3.1. Cultural Identity
A lot of variables are involved in cultural identity; even when people belong to the same geography and speak the same language, there may be important nuances in cultural identity. On the other hand, there are other variables that also affect a person's identity, such as age, gender, socioeconomic status, class, sexual orientation, religion and therefore, having an impact on the way the mental illness is represented.
The comparisons of the OCD manifestations in different countries are scarce, but they have given us very important information to understand the factors that influence the clinical presentation of OCD. In a study on seven countries with a different cultural background (Canada, Puerto Rico, Germany, Korea, Hong Kong, Taiwan and New Zealand), the incidence of OCD appeared to be relatively homogenous, except for Taiwan, whose incidence rates were lower than the countries mentioned above. There are some variations in the clinical presentation of this disorder as United States, Canada, Puerto Rico and New Zealand, reported a larger proportion of individuals with only obsessions, in contrast with Korea, where the proportion of subjects presented only compulsions was higher than in the other samples [11].
Regarding the use of clinometric tools for OCD assessment, it is interesting that the Y-BOCS has good reliability showing internal consistency in some of the languages which have been translated into Chinese, Spanish, French, Italian, Arabic, German, Iranian etc [12-14]. On the other hand, worldwide epidemiological figures of OCD are fairly consistent; the estimated prevalence of OCD in the general population is about 1.6% [15]. However, estimates over time in other studies have varied considerably due to different factors, such as methodological inconsistencies, assessments of clinical evaluators compared with lay evaluators, non-description of subclinical symptoms, not taking into account the severity of the condition, as well as other factors such as the cultural environment, where it is manifested, and access to treatment. In this sense, attempts have been made to analyze environmental risk factors; yet, some authors think that there is still insufficient evidence associated with OCD [16].
In a clinical comparison of OCD patients from the United States and Brazil, which is the largest study on the OCD field, the severity of OCD symptoms and age at onset was similar in both samples. while, there were differences in the comorbidity. The Brazilian subjects had higher rates of generalized anxiety disorder and post-traumatic stress disorder; meanwhile the American individuals were likely to endorse substance abuse disorders. The authors propose that cultural aspects may explain these differences [17].

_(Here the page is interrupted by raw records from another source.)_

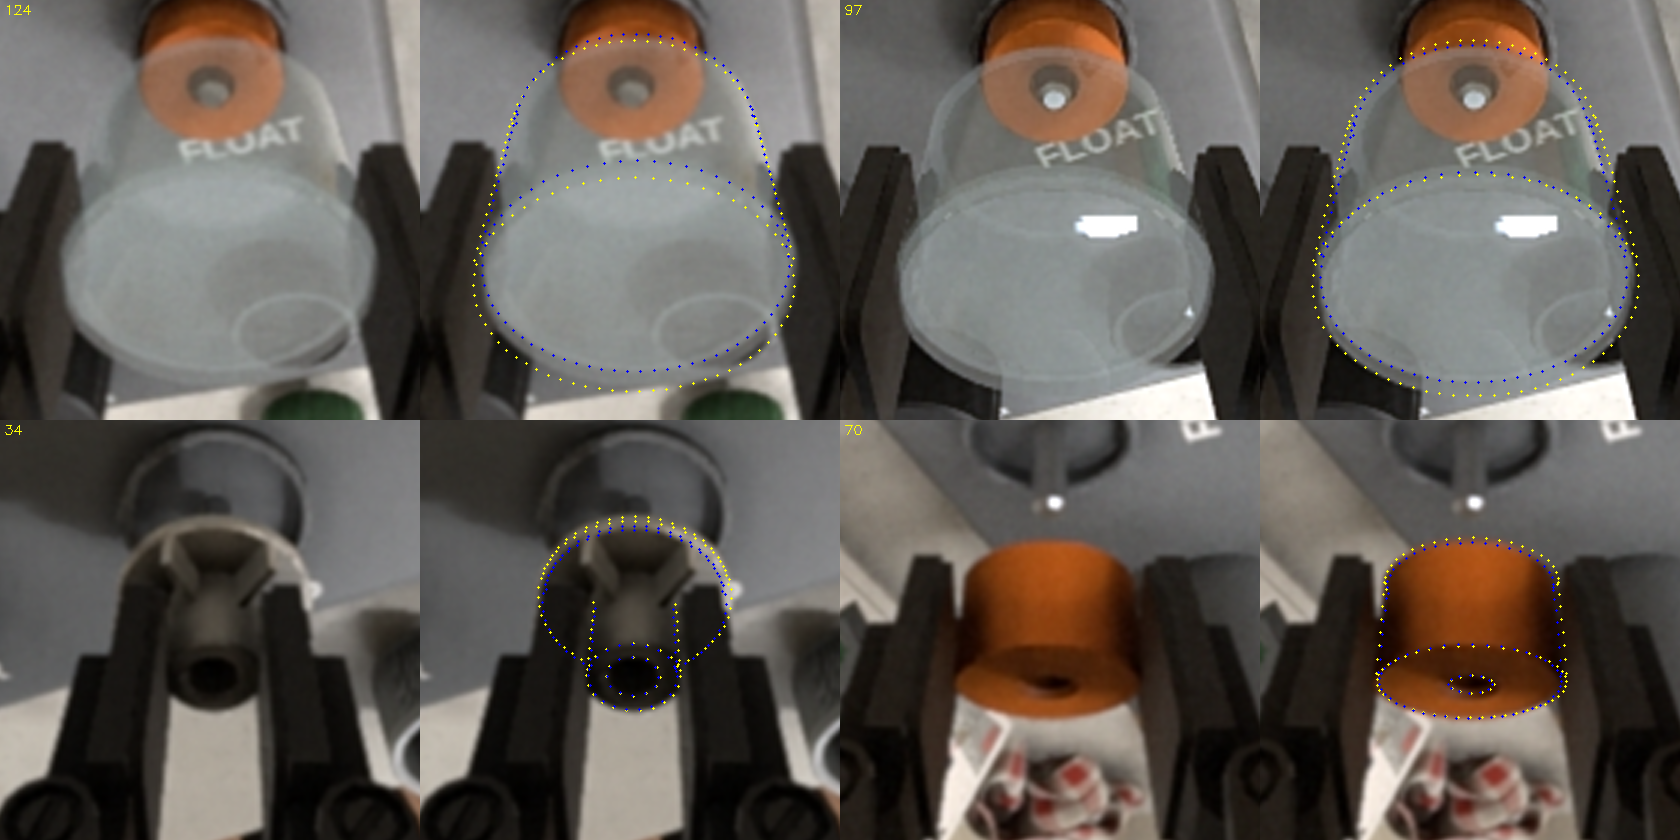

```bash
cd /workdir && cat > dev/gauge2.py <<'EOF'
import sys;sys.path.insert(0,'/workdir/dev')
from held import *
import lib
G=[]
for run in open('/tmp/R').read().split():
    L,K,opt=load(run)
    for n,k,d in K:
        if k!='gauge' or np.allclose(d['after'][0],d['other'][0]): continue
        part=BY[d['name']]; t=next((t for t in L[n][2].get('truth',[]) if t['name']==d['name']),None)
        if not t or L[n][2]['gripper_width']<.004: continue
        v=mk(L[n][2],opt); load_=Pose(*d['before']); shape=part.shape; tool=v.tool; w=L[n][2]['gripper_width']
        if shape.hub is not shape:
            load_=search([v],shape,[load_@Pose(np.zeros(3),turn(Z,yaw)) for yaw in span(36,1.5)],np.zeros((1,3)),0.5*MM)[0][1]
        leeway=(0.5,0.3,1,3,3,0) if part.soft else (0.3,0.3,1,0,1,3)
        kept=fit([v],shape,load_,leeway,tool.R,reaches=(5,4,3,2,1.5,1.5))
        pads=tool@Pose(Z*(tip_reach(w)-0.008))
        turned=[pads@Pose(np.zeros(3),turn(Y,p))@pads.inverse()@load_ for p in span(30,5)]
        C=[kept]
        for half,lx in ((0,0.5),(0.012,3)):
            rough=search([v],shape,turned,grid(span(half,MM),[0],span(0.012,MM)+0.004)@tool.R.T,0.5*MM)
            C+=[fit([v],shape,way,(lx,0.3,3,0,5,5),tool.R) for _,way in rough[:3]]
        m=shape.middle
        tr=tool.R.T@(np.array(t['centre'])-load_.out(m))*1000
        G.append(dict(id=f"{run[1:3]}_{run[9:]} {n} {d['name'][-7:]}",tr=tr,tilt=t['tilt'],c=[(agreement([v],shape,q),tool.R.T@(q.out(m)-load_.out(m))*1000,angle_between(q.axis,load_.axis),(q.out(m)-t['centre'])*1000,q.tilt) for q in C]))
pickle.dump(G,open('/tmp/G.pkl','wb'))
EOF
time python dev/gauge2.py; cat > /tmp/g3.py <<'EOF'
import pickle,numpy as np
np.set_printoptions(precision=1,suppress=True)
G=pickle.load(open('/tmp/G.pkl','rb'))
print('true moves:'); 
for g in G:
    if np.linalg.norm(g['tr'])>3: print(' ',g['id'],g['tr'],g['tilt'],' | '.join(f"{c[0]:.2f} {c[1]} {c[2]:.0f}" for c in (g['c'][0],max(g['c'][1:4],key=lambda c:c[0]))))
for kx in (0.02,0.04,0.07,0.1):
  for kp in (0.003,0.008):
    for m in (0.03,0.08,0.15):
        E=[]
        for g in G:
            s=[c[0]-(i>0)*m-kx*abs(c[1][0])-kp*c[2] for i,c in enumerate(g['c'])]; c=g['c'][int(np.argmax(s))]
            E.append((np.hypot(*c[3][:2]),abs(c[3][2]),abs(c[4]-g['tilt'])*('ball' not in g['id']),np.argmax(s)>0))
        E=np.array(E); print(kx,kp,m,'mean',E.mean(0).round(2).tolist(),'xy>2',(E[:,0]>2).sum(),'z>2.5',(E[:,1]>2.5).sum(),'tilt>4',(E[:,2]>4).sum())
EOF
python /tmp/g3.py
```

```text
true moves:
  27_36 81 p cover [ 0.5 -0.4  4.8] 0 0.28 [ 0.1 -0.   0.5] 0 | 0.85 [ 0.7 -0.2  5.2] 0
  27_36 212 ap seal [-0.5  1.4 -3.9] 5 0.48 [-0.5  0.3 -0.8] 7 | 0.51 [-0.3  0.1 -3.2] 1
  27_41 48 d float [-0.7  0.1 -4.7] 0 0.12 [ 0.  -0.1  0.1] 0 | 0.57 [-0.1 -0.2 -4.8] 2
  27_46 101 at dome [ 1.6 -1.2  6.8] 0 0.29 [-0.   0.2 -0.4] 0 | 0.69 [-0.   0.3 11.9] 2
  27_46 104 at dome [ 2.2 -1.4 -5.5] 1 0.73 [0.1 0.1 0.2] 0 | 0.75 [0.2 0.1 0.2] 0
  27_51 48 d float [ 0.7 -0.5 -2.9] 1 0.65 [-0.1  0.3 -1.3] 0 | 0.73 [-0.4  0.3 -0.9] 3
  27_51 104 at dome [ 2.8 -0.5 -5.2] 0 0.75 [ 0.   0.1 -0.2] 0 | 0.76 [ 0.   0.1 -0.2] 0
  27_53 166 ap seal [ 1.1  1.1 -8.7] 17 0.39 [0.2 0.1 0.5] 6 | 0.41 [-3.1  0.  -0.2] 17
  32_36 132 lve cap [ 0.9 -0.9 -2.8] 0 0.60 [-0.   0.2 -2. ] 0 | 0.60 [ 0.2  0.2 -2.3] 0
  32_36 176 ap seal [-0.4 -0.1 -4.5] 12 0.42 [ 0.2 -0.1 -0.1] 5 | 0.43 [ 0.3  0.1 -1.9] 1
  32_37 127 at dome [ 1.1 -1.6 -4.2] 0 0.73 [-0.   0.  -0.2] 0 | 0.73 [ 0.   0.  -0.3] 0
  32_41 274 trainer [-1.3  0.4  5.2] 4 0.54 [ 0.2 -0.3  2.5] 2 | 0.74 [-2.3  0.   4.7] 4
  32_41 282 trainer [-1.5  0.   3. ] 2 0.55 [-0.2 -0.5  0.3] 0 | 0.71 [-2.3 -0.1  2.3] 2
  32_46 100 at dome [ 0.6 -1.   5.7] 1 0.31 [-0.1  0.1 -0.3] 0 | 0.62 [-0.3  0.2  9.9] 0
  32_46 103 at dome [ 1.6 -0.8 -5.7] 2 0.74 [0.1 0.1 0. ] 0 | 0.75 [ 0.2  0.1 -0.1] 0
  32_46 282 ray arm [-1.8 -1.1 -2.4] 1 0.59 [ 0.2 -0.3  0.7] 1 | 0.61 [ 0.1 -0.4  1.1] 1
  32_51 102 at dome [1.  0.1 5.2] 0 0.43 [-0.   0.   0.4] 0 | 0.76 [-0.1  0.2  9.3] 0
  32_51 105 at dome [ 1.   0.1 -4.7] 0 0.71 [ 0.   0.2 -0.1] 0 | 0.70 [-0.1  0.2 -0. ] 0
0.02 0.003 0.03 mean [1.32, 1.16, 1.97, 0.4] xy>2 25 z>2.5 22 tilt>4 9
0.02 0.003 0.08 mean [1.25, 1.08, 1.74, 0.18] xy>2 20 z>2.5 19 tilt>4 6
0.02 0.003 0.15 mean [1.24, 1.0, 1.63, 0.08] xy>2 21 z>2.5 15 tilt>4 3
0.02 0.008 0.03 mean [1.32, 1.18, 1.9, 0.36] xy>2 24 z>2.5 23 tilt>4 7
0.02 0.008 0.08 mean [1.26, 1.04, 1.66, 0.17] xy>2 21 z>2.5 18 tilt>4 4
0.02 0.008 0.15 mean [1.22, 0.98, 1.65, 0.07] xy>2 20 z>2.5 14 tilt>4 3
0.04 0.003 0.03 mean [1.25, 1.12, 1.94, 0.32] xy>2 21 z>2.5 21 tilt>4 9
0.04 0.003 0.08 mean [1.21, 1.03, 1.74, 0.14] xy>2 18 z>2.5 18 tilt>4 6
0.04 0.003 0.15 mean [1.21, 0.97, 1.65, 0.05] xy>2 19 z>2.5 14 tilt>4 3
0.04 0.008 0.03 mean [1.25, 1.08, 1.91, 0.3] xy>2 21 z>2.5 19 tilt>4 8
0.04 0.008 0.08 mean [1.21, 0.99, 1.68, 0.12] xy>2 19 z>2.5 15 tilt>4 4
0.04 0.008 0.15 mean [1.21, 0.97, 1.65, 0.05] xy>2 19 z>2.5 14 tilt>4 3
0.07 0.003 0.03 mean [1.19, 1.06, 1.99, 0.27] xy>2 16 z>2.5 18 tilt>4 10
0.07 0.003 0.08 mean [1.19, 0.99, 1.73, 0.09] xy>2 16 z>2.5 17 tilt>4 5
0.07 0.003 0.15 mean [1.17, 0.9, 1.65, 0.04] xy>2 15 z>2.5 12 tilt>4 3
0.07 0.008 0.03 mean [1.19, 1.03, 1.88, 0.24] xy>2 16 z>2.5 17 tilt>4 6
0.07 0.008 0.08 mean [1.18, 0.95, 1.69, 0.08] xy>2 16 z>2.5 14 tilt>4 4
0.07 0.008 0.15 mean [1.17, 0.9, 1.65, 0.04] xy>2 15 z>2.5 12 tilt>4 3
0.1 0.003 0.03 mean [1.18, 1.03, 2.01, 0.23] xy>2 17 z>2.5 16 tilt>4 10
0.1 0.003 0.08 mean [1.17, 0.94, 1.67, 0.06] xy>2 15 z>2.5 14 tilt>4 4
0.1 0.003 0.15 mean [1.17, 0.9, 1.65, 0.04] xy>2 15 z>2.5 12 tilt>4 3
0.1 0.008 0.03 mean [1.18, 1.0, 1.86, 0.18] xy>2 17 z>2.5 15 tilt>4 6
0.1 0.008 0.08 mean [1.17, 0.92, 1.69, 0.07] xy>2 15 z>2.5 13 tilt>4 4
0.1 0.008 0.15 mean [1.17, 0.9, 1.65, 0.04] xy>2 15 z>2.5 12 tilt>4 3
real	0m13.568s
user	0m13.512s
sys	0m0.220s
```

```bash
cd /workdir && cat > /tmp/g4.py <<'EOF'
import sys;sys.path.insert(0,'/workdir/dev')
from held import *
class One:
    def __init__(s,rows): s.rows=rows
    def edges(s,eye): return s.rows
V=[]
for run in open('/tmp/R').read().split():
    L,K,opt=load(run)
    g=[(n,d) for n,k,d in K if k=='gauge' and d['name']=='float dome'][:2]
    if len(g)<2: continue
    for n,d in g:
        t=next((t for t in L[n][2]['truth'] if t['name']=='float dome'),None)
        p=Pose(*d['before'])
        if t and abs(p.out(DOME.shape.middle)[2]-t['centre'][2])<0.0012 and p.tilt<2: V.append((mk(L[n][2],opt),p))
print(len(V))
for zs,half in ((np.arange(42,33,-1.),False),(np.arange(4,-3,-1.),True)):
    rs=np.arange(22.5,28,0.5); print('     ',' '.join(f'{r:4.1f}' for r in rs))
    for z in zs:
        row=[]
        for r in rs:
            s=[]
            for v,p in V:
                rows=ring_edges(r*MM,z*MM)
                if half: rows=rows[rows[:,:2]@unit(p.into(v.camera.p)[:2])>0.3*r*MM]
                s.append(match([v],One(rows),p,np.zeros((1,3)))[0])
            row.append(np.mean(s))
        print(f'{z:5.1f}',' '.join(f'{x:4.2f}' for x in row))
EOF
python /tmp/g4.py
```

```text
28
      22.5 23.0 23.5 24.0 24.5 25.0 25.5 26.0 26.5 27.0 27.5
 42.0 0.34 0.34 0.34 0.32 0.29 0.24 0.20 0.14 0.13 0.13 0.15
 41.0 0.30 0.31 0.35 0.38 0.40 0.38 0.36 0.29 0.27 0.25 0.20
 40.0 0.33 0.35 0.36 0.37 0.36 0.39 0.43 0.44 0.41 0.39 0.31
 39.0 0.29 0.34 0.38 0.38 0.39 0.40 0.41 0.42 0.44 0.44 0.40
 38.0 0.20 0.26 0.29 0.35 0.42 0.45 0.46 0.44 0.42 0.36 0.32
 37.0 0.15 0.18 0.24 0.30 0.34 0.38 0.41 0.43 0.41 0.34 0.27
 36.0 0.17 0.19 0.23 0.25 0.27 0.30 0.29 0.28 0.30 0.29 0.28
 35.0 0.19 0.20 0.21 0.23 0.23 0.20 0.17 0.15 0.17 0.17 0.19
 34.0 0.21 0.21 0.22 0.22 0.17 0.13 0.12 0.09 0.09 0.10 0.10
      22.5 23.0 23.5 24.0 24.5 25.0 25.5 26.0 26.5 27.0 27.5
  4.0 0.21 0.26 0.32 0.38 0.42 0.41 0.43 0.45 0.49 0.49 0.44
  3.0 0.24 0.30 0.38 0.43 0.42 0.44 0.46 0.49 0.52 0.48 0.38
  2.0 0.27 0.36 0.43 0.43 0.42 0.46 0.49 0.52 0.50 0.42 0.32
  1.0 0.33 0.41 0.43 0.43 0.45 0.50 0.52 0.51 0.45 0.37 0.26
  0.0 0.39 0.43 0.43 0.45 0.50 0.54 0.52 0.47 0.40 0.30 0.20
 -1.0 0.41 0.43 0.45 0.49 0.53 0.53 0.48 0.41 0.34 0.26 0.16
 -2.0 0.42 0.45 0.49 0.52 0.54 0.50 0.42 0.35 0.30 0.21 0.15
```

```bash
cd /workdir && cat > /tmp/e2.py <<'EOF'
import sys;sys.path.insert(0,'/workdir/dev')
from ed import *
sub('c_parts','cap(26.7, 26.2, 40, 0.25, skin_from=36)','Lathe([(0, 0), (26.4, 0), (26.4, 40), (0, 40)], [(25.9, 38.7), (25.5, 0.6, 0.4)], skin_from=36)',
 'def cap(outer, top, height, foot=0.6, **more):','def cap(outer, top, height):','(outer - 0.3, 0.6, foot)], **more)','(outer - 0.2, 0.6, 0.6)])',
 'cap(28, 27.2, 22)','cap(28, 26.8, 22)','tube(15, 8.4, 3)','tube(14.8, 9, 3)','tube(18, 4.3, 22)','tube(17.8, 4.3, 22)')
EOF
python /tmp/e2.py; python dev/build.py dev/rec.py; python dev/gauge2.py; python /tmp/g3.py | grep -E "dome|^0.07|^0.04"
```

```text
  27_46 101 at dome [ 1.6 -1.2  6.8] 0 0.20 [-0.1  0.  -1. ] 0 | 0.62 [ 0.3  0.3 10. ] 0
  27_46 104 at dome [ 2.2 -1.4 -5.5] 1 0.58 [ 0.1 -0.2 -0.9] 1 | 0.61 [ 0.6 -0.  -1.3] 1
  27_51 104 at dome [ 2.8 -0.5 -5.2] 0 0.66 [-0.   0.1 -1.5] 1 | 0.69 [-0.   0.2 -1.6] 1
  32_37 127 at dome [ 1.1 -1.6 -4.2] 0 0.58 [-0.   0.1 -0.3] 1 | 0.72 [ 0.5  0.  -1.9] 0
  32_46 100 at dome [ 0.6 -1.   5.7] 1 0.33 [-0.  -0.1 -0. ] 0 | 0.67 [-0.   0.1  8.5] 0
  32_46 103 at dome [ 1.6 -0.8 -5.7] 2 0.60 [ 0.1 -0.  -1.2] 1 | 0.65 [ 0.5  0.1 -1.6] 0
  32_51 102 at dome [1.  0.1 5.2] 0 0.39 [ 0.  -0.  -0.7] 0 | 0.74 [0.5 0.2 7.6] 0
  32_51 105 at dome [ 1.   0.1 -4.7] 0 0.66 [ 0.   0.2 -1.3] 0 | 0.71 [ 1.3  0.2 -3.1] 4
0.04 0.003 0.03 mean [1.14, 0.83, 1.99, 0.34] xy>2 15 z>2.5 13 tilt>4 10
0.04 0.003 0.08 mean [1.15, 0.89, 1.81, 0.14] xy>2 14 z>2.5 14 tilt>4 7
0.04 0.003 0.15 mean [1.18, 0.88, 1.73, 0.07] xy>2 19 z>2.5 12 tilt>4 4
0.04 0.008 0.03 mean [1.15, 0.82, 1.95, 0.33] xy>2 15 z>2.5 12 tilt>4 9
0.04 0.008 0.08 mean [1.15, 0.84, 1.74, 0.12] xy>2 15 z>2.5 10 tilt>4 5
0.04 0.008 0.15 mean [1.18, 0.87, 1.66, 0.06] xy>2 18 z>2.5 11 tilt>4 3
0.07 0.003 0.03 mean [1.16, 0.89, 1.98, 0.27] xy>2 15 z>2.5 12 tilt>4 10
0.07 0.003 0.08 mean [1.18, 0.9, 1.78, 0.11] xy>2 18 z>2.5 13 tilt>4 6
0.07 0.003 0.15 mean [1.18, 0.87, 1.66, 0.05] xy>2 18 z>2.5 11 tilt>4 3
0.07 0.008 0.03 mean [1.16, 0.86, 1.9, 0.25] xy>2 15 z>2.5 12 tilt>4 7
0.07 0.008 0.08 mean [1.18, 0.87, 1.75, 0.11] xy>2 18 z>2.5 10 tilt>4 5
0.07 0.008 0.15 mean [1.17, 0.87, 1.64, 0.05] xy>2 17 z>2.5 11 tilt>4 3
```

Fontanelle et al. compared a Brazilian sample to 15 samples of four continents from previous studies and found that the proportion of females and males and the age of onset were similar for all the samples. A pattern of mixed obsessions and compulsions was predominant in most of the samples, except for the higher prevalence of aggressive behaviour in Brazilian sample and religious obsessions in samples from the Middle East [5].
Other variations have been found in the clinical presentation of OCD by contrasting an Irish and an English sample. It was reported that Irish subjects had reported symptoms and obsessive behavior compared to English sample, and the severity of these symptoms was found to be correlated with the scholarship of the Irish women [18].
Another aspect that might be influenced by the cultural context is the age of onset [5], as certain characteristics such as superstitions and magical thoughts were reported to be more prevalent in subjects with early-onset OCD. Superstitions and TAF (Thought-action fusion) have been proposed as a component of magical thinking [19]. A study by Einstein and Mensiez [20] suggests that subjects with magical thinking are more likely to exhibit obsessive-compulsive behavior, and these are more likely to be associated with checking. Magical thinking and superstitions vary according to place and culture, the latter has been found to be correlated with compulsive checking independently, without being considered a part of magical thinking [21].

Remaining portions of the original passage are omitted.